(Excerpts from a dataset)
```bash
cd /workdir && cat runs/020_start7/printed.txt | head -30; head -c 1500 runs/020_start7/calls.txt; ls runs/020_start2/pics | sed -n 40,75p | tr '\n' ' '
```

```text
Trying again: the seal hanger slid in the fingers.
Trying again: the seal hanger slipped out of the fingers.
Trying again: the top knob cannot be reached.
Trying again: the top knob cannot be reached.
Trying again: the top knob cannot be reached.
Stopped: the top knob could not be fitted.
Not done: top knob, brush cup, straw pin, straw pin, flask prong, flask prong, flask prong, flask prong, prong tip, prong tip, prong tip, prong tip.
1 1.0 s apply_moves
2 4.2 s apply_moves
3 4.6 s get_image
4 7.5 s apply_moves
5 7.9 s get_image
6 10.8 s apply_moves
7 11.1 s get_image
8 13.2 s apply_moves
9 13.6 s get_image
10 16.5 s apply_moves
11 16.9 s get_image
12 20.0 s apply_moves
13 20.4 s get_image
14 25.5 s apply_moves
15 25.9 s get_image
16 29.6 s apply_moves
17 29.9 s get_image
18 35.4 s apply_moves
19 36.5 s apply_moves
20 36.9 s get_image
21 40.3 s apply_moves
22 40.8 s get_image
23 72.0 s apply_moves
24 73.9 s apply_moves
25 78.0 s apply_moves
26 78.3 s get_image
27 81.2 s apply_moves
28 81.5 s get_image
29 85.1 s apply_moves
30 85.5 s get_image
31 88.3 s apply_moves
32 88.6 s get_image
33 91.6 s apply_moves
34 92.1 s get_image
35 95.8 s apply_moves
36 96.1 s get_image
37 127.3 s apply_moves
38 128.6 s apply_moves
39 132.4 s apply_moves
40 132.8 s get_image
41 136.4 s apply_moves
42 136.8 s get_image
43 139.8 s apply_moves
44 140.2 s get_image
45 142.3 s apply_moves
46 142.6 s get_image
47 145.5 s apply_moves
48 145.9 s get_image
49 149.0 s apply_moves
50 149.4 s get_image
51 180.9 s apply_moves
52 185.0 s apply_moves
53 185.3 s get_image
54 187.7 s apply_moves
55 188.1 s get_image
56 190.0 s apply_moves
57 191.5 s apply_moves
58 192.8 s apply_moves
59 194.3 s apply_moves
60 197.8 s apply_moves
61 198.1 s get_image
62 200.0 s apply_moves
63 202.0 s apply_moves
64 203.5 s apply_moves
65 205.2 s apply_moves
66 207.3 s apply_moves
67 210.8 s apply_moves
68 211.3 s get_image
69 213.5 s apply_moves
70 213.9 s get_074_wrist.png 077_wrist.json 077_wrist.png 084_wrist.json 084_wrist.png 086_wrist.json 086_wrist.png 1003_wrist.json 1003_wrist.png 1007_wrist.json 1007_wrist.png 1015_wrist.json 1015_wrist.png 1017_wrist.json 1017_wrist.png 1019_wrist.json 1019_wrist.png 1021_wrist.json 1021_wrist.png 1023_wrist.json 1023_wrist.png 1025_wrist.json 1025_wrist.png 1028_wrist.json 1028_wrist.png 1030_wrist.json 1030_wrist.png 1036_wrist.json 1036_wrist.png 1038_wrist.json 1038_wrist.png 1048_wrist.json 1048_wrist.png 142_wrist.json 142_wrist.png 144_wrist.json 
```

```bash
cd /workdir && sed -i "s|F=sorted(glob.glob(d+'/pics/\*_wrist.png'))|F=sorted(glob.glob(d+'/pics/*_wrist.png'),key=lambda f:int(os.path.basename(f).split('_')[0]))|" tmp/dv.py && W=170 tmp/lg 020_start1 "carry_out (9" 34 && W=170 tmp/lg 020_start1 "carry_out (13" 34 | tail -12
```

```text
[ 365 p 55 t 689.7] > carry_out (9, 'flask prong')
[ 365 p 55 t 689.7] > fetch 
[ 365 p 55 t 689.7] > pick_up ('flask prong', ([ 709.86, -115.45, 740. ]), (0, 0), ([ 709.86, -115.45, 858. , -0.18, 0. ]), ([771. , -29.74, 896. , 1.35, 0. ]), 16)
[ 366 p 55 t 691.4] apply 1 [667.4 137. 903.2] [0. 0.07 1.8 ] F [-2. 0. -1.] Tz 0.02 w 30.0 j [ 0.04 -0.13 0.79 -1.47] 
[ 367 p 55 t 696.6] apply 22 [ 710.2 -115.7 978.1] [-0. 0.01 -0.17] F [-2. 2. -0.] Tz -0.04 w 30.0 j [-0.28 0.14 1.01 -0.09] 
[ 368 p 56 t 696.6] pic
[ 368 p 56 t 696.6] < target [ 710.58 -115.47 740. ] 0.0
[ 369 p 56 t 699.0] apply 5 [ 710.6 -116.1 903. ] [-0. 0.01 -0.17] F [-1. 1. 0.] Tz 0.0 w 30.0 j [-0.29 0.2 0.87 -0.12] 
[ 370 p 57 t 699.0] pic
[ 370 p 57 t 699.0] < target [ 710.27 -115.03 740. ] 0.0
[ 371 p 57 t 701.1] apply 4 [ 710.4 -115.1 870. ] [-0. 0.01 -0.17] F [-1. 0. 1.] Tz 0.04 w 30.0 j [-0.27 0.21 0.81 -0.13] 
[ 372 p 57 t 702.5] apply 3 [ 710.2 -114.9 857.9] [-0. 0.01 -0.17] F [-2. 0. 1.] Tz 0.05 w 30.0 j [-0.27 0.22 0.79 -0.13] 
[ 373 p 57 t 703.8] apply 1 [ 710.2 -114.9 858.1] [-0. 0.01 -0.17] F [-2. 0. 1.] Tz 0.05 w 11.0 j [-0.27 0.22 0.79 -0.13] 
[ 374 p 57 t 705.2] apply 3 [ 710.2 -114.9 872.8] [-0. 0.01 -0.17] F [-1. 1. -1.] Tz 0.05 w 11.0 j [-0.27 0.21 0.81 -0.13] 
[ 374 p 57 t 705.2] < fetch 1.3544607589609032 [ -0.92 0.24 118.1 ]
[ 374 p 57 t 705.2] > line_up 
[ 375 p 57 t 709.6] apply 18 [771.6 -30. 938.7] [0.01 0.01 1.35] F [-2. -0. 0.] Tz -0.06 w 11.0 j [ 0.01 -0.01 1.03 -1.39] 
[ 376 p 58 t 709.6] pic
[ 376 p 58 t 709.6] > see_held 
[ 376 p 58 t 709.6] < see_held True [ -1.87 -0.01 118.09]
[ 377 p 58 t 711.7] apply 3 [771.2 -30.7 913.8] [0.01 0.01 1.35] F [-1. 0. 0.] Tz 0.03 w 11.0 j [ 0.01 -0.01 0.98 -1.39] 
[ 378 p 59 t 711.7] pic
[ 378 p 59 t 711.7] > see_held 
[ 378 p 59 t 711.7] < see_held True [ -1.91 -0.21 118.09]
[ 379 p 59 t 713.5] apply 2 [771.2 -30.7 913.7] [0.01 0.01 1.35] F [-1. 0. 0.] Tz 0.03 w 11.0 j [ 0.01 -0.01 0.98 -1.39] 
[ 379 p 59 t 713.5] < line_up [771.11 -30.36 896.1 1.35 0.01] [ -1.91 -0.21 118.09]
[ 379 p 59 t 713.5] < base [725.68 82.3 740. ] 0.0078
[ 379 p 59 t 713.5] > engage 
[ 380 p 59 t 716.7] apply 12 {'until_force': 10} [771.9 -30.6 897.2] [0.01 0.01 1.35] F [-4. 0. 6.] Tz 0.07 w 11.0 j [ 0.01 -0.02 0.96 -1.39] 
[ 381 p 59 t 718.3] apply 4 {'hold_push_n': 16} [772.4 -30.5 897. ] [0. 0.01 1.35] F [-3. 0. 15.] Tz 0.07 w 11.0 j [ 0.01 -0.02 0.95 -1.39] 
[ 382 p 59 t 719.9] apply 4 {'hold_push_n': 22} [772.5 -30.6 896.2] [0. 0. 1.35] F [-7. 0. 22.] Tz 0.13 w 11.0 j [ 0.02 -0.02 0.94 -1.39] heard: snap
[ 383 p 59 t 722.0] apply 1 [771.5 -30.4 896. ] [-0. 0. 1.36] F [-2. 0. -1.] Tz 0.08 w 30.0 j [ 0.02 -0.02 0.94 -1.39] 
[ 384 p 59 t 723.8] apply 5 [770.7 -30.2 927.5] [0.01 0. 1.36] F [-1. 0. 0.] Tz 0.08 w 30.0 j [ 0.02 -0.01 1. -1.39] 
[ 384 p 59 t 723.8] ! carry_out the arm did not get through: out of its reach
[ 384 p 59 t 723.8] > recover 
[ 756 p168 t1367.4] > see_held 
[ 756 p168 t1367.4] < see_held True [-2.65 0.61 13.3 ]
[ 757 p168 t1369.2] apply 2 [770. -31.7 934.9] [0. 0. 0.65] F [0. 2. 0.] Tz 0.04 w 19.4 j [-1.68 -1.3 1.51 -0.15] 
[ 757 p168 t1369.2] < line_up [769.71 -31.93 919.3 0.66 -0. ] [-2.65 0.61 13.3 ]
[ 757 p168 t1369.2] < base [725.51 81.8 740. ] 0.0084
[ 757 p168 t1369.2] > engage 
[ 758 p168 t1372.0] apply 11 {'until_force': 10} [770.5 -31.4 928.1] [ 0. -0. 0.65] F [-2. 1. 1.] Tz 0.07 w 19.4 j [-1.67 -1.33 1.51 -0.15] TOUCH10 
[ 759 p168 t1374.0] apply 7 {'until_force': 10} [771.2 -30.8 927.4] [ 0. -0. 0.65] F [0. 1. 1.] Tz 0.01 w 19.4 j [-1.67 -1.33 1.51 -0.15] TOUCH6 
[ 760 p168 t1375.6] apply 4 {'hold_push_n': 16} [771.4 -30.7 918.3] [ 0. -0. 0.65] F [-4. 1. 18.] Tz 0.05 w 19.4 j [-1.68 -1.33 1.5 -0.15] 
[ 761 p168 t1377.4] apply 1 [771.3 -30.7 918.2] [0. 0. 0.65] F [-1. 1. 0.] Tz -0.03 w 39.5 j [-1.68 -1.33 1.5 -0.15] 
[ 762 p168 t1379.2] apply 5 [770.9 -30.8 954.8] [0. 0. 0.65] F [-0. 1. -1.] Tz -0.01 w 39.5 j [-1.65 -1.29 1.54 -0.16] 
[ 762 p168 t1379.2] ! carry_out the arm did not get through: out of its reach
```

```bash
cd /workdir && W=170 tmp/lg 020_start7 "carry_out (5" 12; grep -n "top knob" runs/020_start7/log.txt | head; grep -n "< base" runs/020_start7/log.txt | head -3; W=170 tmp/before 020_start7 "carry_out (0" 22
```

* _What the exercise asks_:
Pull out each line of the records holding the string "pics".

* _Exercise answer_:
cd /workdir && cat runs/020_start7/printed.txt | head -30; head -c 1500 runs/020_start7/calls.txt; ls runs/020_start2/pics | sed -n 40,75p | tr '\n' ' '
cd /workdir && sed -i "s|F=sorted(glob.glob(d+'/pics/\*_wrist.png'))|F=sorted(glob.glob(d+'/pics/*_wrist.png'),key=lambda f:int(os.path.basename(f).split('_')[0]))|" tmp/dv.py && W=170 tmp/lg 020_start1 "carry_out (9" 34 && W=170 tmp/lg 020_start1 "carry_out (13" 34 | tail -12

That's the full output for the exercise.